Approximate thumb-rule total deductions needed for old regime to beat new regime at selected gross income levels: ₹7L — zero (new regime is zero); ₹10L — ~₹2.25L; ₹12L — ~₹3L; ₹15L — ~₹4.25L; ₹20L — ~₹5L; ₹30L — ~₹5.5L; ₹50L — ~₹5.75L; ₹1Cr — ~₹6L.
How is the Section 87A rebate applied under the new regime?
A resident individual with total income ≤ ₹12,00,000 gets a rebate equal to tax payable or ₹60,000, whichever is lower, effectively zero-rating tax. Marginal relief protects taxpayers with income marginally above ₹12,00,000. Rebate is not available to HUFs, non-residents or companies.
Can a salaried taxpayer without business income switch regimes every year?
Yes. Salaried taxpayers without any business or profession income can switch between the new and old regimes on a year-on-year basis simply by indicating the chosen regime in the return. No Form 10-IEA is required. The one-time re-switch restriction applies only to taxpayers with business/profession income.
How does insurance and ELSS affect the regime choice?
Life insurance premiums and ELSS qualify for 80C (₹1,50,000) only under the old regime. Health insurance qualifies for 80D (₹25,000 to ₹1,00,000) only under the old regime. A taxpayer committed to significant annual insurance and ELSS spend should run the break-even calculation — if the package exceeds the threshold for their income, the old regime saves tax.

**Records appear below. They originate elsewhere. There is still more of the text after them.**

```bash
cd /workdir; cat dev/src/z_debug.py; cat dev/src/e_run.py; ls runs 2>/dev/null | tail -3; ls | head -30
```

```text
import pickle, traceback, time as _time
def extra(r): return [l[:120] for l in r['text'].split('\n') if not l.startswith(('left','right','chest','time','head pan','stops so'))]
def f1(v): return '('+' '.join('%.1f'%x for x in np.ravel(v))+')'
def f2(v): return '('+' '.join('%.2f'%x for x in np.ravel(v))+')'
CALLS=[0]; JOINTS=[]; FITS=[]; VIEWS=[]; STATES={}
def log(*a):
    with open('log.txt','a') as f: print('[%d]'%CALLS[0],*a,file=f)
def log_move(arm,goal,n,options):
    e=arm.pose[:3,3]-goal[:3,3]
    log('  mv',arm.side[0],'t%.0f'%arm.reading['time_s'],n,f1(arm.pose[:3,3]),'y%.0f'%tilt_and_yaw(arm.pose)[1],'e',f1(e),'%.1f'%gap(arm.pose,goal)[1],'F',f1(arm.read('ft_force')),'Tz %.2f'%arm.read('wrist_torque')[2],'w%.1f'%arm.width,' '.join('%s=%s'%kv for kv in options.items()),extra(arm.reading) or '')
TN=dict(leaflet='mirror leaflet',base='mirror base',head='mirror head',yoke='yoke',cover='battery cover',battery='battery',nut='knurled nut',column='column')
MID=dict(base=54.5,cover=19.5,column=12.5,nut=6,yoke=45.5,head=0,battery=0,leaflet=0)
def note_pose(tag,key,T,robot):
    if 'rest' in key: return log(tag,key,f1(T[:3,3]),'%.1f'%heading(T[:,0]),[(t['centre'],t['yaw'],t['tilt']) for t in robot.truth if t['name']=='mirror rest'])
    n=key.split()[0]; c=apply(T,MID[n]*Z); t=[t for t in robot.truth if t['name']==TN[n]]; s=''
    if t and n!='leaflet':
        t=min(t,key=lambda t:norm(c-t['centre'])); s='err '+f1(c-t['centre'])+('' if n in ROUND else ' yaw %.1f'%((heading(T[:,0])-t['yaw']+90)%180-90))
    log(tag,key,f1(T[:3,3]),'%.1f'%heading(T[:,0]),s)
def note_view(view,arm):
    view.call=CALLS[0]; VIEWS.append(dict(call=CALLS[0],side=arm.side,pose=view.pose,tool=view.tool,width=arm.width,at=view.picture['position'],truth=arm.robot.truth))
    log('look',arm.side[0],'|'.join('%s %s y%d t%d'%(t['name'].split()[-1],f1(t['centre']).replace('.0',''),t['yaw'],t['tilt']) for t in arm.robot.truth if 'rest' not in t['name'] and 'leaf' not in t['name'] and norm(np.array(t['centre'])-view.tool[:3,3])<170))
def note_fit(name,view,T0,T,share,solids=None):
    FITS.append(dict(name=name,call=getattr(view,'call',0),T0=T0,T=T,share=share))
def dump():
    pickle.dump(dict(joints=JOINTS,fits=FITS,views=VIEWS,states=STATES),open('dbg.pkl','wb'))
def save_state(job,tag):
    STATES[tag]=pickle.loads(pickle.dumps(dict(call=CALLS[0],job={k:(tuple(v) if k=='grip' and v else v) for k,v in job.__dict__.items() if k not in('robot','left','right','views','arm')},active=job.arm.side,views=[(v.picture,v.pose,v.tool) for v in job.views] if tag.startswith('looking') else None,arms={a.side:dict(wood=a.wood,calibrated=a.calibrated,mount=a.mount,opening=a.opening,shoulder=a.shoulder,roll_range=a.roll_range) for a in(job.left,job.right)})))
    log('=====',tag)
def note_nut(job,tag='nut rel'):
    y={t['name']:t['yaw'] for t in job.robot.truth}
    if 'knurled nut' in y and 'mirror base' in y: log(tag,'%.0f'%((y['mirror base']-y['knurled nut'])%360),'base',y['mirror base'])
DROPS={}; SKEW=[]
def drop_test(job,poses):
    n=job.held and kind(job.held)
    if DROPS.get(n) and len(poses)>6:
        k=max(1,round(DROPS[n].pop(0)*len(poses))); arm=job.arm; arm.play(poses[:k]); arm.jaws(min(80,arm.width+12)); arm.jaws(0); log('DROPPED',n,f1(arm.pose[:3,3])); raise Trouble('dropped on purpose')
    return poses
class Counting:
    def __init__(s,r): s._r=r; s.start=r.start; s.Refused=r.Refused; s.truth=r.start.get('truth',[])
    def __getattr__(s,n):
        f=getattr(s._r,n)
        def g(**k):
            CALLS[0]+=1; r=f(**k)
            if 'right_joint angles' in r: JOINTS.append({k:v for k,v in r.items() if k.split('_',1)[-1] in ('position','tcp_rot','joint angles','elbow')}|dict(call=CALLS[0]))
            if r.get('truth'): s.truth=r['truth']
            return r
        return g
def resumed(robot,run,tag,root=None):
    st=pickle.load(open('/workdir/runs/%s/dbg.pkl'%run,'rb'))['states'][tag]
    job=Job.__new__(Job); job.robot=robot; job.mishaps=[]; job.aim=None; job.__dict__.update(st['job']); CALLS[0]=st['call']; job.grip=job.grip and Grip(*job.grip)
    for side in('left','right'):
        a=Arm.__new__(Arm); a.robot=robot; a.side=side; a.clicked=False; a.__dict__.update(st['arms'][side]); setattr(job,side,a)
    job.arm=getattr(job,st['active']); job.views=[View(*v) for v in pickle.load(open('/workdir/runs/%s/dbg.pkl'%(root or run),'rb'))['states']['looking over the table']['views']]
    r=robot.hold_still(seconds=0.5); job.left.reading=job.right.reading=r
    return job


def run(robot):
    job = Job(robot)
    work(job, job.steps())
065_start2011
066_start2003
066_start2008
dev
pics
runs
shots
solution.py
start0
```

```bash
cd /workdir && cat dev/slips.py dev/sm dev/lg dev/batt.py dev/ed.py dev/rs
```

What is the practical decision framework for choosing a regime?
Step 1 compute new regime tax. Step 2 list all eligible old regime deductions. Step 3 compute old regime tax. Step 4 pick the lower. Step 5 file Form 10-IEA before the return due date if you have business income and want the old regime; salaried individuals simply indicate the regime in the return. Step 6 re-run the comparison every tax year.